Hugo Pratt a vécu plusieurs années en Argentine, s'étant installé à Buenos Aires en 1949 et y a vécu quasiment sans interruption jusqu'à 1962. Ce pays a été pour lui important pour sa formation de bédéiste, grâce à ses rencontres avec des personnes comme Cesare Civita et Héctor Oesterheld et il s'y est fait de vrais amis. Il n'est donc pas étonnant qu'il ait réalisé une histoire ayant Buenos Aires pour cadre. Mais contrairement aux autres épisodes de la série de Corto Maltese, celui-ci délaisse l'onirisme habituel[alpha 5], au profit d'une intrigue policière mettant en avant le côté sombre de son pays d'adoption. Ce qui lui permet par la même occasion d'évoquer de nombreux aspects de l'Argentine, sa culture et son histoire [1] - [2]:

Le Tango

Dans le monde entier, "danser un tango" est synonyme de séduction. Le tango est un art complexe construit à partir de la danse.

L'Argentine a aussi joué un rôle pour le bédéiste dans son intérêt pour deux styles musicaux qui l'ont marqué : le jazz (c'est dans la capitale qu'il a rencontré son futur ami Dizzy Gillespie) et le tango. Pratt rend principalement hommage au tango, lui qui écoutait des musiciens comme Astor Piazzolla pour dessiner Tango. Il a même déjà écrit sur ce style musical un texte, repris dans l'album, évoquant cette musique métissée d'influences variées. Dans ce texte, il explique que le tango est le fruit de différentes musiques : africaine apportée par les esclaves noirs, espagnole à travers les zarzuelas, cubaine avec les habaneras, créole de par la milonga (représentée par Gabino Ezeiza (es)), italienne, etc. D'abord populaire, il a progressivement gagné ses lettres de noblesse en inondant l'Europe, notamment grâce à Carlos Gardel. Pratt considère cet artiste français comme le plus célèbre des chanteurs de tango, qui collabora par exemple avec Modesto Papavero (es) pour son Leguisamo solo (es) (rendant hommage au jockey uruguayen Irineo Leguisamo)[alpha 6]. Le bédéiste parle du tango comme étant accompagné par les femmes argentines, qu'il considère comme parmi les plus belles du monde, issues du mélange « afro-hispano-indo-judéo-russo-italo-germano-turco-franco-anglo-gallois ».

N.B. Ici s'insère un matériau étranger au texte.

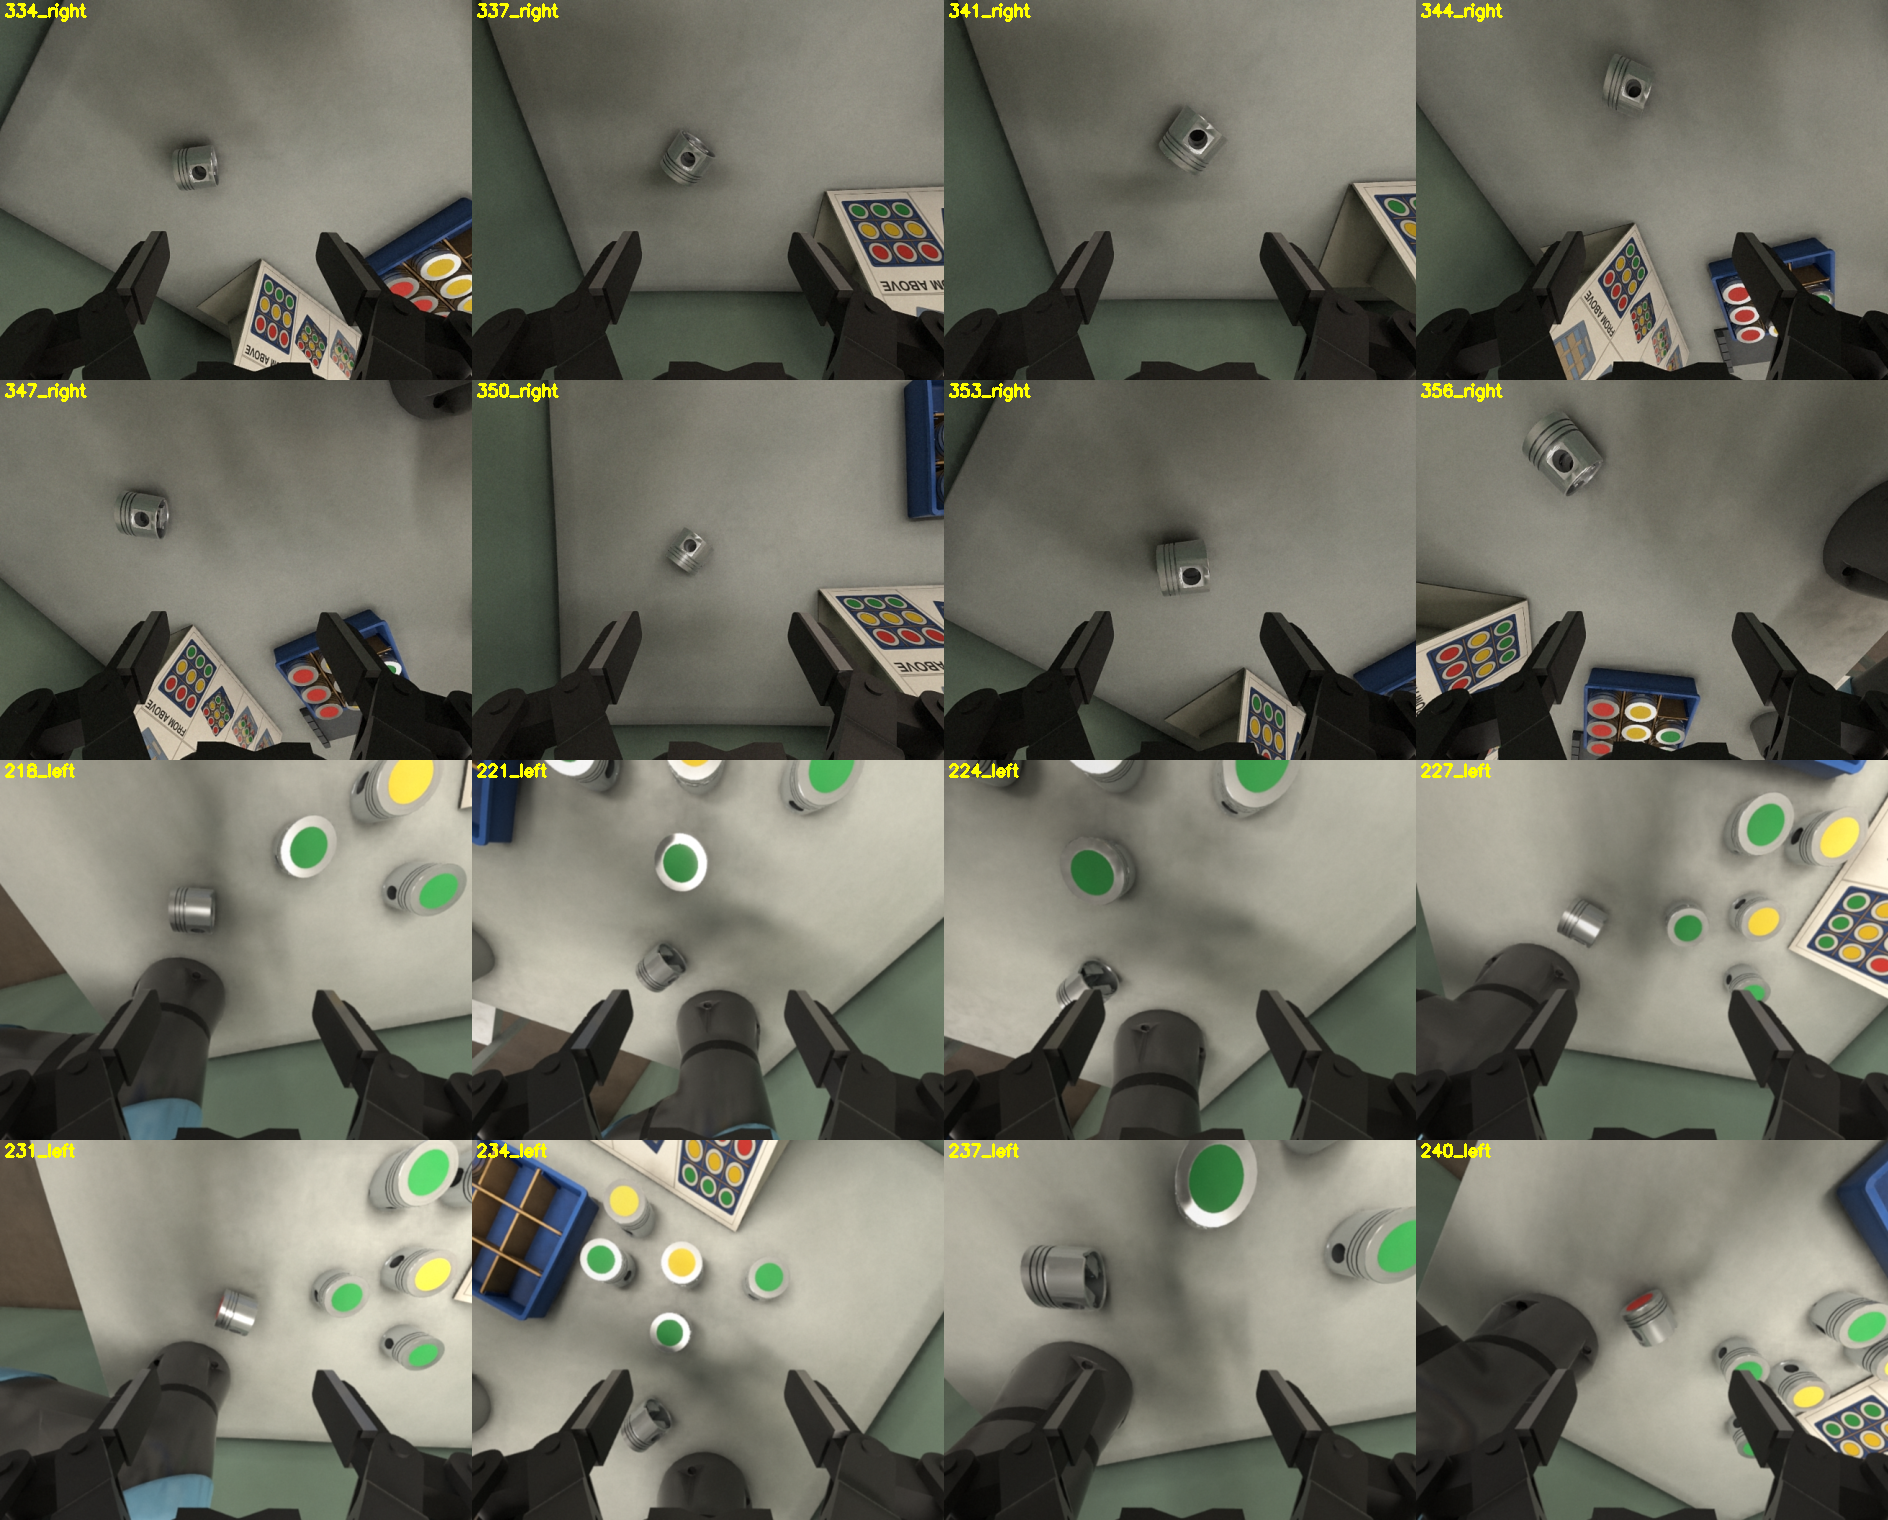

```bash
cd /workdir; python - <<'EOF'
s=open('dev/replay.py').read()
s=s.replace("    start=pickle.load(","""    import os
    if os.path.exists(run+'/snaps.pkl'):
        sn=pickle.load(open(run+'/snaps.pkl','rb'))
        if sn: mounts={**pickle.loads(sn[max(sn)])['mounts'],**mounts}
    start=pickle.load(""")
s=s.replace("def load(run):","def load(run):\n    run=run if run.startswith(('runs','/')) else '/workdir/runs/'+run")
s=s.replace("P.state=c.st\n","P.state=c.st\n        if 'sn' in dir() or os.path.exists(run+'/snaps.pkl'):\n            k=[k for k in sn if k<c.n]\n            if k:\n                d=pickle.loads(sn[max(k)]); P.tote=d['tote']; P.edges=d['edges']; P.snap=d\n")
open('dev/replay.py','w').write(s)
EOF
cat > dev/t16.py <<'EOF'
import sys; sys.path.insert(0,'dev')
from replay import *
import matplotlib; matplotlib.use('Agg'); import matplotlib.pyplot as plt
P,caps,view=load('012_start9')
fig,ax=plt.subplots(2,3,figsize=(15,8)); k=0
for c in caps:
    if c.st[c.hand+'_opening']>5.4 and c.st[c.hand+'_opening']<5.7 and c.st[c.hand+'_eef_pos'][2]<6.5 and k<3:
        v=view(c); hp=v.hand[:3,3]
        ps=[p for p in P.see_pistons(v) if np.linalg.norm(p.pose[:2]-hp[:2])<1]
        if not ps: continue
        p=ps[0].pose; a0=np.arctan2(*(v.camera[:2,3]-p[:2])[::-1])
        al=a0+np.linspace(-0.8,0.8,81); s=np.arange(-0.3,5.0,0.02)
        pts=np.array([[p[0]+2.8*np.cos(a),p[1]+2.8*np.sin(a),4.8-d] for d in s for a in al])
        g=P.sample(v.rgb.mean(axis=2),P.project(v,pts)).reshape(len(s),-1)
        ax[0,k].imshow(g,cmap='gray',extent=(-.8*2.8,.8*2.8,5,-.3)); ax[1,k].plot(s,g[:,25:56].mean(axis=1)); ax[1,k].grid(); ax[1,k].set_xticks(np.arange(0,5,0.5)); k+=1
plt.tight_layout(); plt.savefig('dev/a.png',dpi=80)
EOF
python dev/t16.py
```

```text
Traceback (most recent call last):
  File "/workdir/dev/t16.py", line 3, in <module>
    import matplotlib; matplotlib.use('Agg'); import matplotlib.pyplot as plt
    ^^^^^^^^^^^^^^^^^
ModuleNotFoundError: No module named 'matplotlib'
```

Y todo a media luz, titre original de l'histoire, évoque A media luz (es), titre d’un tango des années 1920[3], composé par Edgardo Donato (es) et Carlos César Lenzi (es). Quant au titre francophone Tango, il a été choisi à la place de l'original, que les Français n'auraient pas compris. Le nom « Y todo a media luz » (« Et tout dans une demi-lumière ») se réfère donc à une chanson populaire en Argentine, qu'on entendait souvent dans les « maisons de rendez-vous ». Il parle aussi du fait que l'intrigue se déroule généralement de nuit ou dans la pénombre. D'ailleurs, le bédéiste explique que les nuits argentines sont agréables, avec un ciel formidable. Les deux lunes souvent représentées sur les cases sont le fruit de phénomènes de réverbération. Pour en revenir à la chanson, ses paroles évoquent une adresse de Buenos Aires, ville où pullulent les garçonnières : « 348 avenue Corrientes, 2e étage, ascenseur, sans concierge ni voisin, et dedans, cocktail et amour... »[alpha 7]. Outre que l'avenue en question est associée au tango, c'est cette même adresse où vit Fosforito, l'ami de Corto.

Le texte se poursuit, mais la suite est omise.